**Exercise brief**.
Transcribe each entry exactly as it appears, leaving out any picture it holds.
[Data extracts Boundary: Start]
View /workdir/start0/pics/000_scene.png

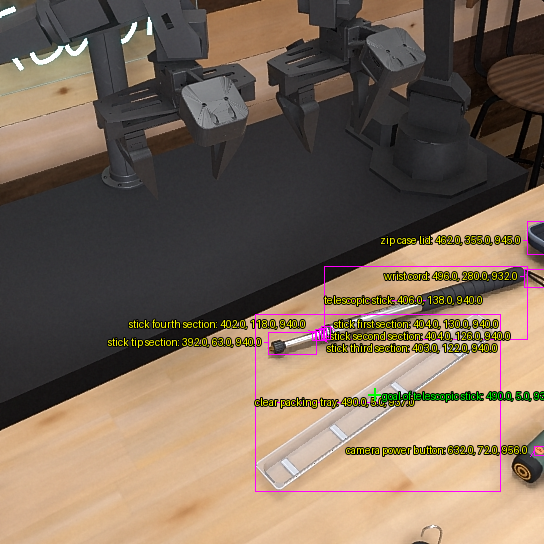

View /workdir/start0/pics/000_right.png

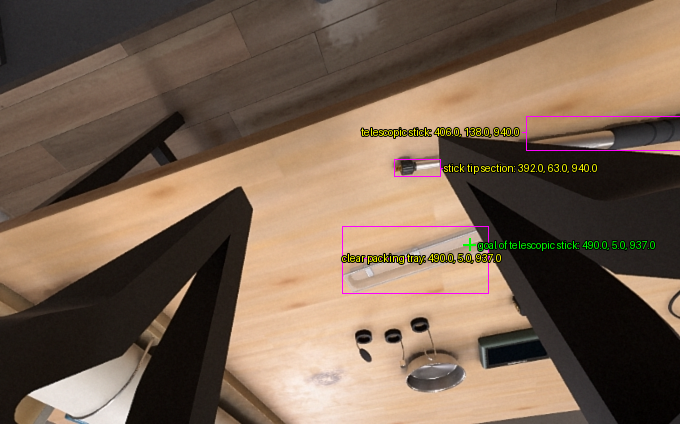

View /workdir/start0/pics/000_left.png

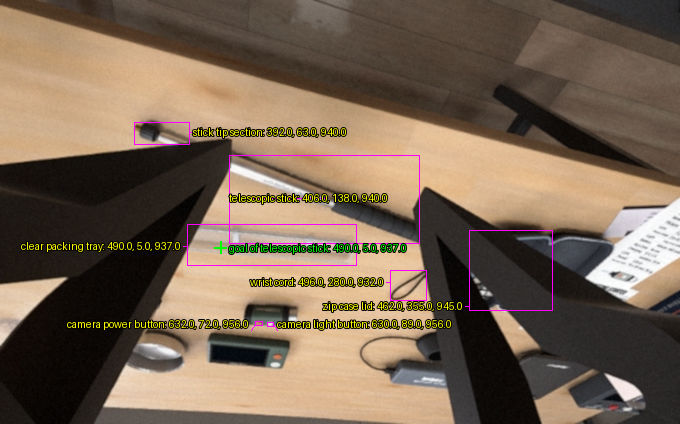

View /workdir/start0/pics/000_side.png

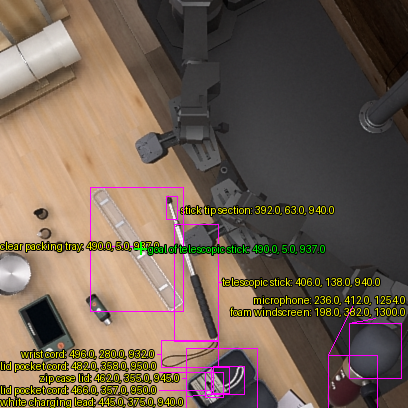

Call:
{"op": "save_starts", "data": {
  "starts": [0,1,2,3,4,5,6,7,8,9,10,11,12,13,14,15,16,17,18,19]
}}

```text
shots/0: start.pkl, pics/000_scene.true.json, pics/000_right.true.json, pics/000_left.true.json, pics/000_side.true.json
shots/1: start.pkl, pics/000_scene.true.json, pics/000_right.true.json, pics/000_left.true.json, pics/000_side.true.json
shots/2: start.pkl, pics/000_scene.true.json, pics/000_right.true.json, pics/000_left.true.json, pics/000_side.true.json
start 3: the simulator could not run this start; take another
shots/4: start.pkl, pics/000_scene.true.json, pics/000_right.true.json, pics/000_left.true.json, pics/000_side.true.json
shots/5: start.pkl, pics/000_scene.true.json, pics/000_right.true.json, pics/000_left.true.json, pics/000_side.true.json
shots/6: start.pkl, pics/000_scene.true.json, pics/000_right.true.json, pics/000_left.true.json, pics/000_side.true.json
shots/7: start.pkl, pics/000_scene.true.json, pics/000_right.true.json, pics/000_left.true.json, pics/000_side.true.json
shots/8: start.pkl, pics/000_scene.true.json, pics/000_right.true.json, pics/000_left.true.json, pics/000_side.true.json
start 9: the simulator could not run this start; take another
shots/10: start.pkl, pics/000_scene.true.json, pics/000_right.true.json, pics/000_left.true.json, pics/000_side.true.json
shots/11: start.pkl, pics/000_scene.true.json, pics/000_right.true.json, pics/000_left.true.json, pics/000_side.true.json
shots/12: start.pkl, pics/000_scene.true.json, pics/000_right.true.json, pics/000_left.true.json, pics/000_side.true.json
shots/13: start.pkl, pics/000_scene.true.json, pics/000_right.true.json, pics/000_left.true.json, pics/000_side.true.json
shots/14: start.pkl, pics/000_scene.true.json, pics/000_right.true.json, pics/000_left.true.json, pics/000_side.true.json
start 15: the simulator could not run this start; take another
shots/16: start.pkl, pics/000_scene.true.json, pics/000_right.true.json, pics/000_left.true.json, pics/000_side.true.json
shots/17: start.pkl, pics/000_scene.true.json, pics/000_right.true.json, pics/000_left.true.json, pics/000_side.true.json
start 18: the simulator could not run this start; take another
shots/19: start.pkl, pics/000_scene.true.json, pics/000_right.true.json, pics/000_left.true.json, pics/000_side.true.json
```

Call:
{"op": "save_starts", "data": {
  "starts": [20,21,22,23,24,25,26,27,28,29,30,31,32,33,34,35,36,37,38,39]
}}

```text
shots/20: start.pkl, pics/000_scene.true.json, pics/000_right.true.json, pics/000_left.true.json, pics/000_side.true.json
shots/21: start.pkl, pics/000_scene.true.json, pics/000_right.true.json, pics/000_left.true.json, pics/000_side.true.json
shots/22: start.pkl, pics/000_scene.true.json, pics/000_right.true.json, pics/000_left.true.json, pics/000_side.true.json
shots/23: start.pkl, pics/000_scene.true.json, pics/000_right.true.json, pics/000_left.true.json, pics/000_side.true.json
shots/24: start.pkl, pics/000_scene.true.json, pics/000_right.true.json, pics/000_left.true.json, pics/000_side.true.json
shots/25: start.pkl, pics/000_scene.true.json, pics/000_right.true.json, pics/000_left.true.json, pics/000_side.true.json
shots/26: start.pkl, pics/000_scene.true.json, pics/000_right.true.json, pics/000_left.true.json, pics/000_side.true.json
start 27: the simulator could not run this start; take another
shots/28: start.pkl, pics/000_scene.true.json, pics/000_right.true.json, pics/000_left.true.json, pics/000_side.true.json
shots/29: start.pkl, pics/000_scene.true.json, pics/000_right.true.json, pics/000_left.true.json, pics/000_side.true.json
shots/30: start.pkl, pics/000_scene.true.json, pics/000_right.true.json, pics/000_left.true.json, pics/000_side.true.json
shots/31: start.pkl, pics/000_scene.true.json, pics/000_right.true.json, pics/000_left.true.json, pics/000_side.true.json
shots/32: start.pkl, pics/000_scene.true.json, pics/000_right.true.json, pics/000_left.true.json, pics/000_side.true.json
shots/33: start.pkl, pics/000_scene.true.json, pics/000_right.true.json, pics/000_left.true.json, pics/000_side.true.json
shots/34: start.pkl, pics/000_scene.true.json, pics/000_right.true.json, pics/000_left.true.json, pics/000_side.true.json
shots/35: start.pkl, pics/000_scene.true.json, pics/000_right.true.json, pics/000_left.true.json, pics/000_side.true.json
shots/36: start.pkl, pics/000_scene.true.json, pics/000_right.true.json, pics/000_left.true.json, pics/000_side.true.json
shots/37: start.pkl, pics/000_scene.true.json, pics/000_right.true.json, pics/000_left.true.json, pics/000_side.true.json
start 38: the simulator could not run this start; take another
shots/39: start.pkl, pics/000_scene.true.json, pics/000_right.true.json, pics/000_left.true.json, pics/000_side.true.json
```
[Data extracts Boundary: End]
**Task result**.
View /workdir/start0/pics/000_scene.png


View /workdir/start0/pics/000_right.png


View /workdir/start0/pics/000_left.png


View /workdir/start0/pics/000_side.png


Call:
{"op": "save_starts", "data": {
  "starts": [0,1,2,3,4,5,6,7,8,9,10,11,12,13,14,15,16,17,18,19]
}}

```text
shots/0: start.pkl, pics/000_scene.true.json, pics/000_right.true.json, pics/000_left.true.json, pics/000_side.true.json
shots/1: start.pkl, pics/000_scene.true.json, pics/000_right.true.json, pics/000_left.true.json, pics/000_side.true.json
shots/2: start.pkl, pics/000_scene.true.json, pics/000_right.true.json, pics/000_left.true.json, pics/000_side.true.json
start 3: the simulator could not run this start; take another
shots/4: start.pkl, pics/000_scene.true.json, pics/000_right.true.json, pics/000_left.true.json, pics/000_side.true.json
shots/5: start.pkl, pics/000_scene.true.json, pics/000_right.true.json, pics/000_left.true.json, pics/000_side.true.json
shots/6: start.pkl, pics/000_scene.true.json, pics/000_right.true.json, pics/000_left.true.json, pics/000_side.true.json
shots/7: start.pkl, pics/000_scene.true.json, pics/000_right.true.json, pics/000_left.true.json, pics/000_side.true.json
shots/8: start.pkl, pics/000_scene.true.json, pics/000_right.true.json, pics/000_left.true.json, pics/000_side.true.json
start 9: the simulator could not run this start; take another
shots/10: start.pkl, pics/000_scene.true.json, pics/000_right.true.json, pics/000_left.true.json, pics/000_side.true.json
shots/11: start.pkl, pics/000_scene.true.json, pics/000_right.true.json, pics/000_left.true.json, pics/000_side.true.json
shots/12: start.pkl, pics/000_scene.true.json, pics/000_right.true.json, pics/000_left.true.json, pics/000_side.true.json
shots/13: start.pkl, pics/000_scene.true.json, pics/000_right.true.json, pics/000_left.true.json, pics/000_side.true.json
shots/14: start.pkl, pics/000_scene.true.json, pics/000_right.true.json, pics/000_left.true.json, pics/000_side.true.json
start 15: the simulator could not run this start; take another
shots/16: start.pkl, pics/000_scene.true.json, pics/000_right.true.json, pics/000_left.true.json, pics/000_side.true.json
shots/17: start.pkl, pics/000_scene.true.json, pics/000_right.true.json, pics/000_left.true.json, pics/000_side.true.json
start 18: the simulator could not run this start; take another
shots/19: start.pkl, pics/000_scene.true.json, pics/000_right.true.json, pics/000_left.true.json, pics/000_side.true.json
```

Call:
{"op": "save_starts", "data": {
  "starts": [20,21,22,23,24,25,26,27,28,29,30,31,32,33,34,35,36,37,38,39]
}}

```text
shots/20: start.pkl, pics/000_scene.true.json, pics/000_right.true.json, pics/000_left.true.json, pics/000_side.true.json
shots/21: start.pkl, pics/000_scene.true.json, pics/000_right.true.json, pics/000_left.true.json, pics/000_side.true.json
shots/22: start.pkl, pics/000_scene.true.json, pics/000_right.true.json, pics/000_left.true.json, pics/000_side.true.json
shots/23: start.pkl, pics/000_scene.true.json, pics/000_right.true.json, pics/000_left.true.json, pics/000_side.true.json
shots/24: start.pkl, pics/000_scene.true.json, pics/000_right.true.json, pics/000_left.true.json, pics/000_side.true.json
shots/25: start.pkl, pics/000_scene.true.json, pics/000_right.true.json, pics/000_left.true.json, pics/000_side.true.json
shots/26: start.pkl, pics/000_scene.true.json, pics/000_right.true.json, pics/000_left.true.json, pics/000_side.true.json
start 27: the simulator could not run this start; take another
shots/28: start.pkl, pics/000_scene.true.json, pics/000_right.true.json, pics/000_left.true.json, pics/000_side.true.json
shots/29: start.pkl, pics/000_scene.true.json, pics/000_right.true.json, pics/000_left.true.json, pics/000_side.true.json
shots/30: start.pkl, pics/000_scene.true.json, pics/000_right.true.json, pics/000_left.true.json, pics/000_side.true.json
shots/31: start.pkl, pics/000_scene.true.json, pics/000_right.true.json, pics/000_left.true.json, pics/000_side.true.json
shots/32: start.pkl, pics/000_scene.true.json, pics/000_right.true.json, pics/000_left.true.json, pics/000_side.true.json
shots/33: start.pkl, pics/000_scene.true.json, pics/000_right.true.json, pics/000_left.true.json, pics/000_side.true.json
shots/34: start.pkl, pics/000_scene.true.json, pics/000_right.true.json, pics/000_left.true.json, pics/000_side.true.json
shots/35: start.pkl, pics/000_scene.true.json, pics/000_right.true.json, pics/000_left.true.json, pics/000_side.true.json
shots/36: start.pkl, pics/000_scene.true.json, pics/000_right.true.json, pics/000_left.true.json, pics/000_side.true.json
shots/37: start.pkl, pics/000_scene.true.json, pics/000_right.true.json, pics/000_left.true.json, pics/000_side.true.json
start 38: the simulator could not run this start; take another
shots/39: start.pkl, pics/000_scene.true.json, pics/000_right.true.json, pics/000_left.true.json, pics/000_side.true.json
```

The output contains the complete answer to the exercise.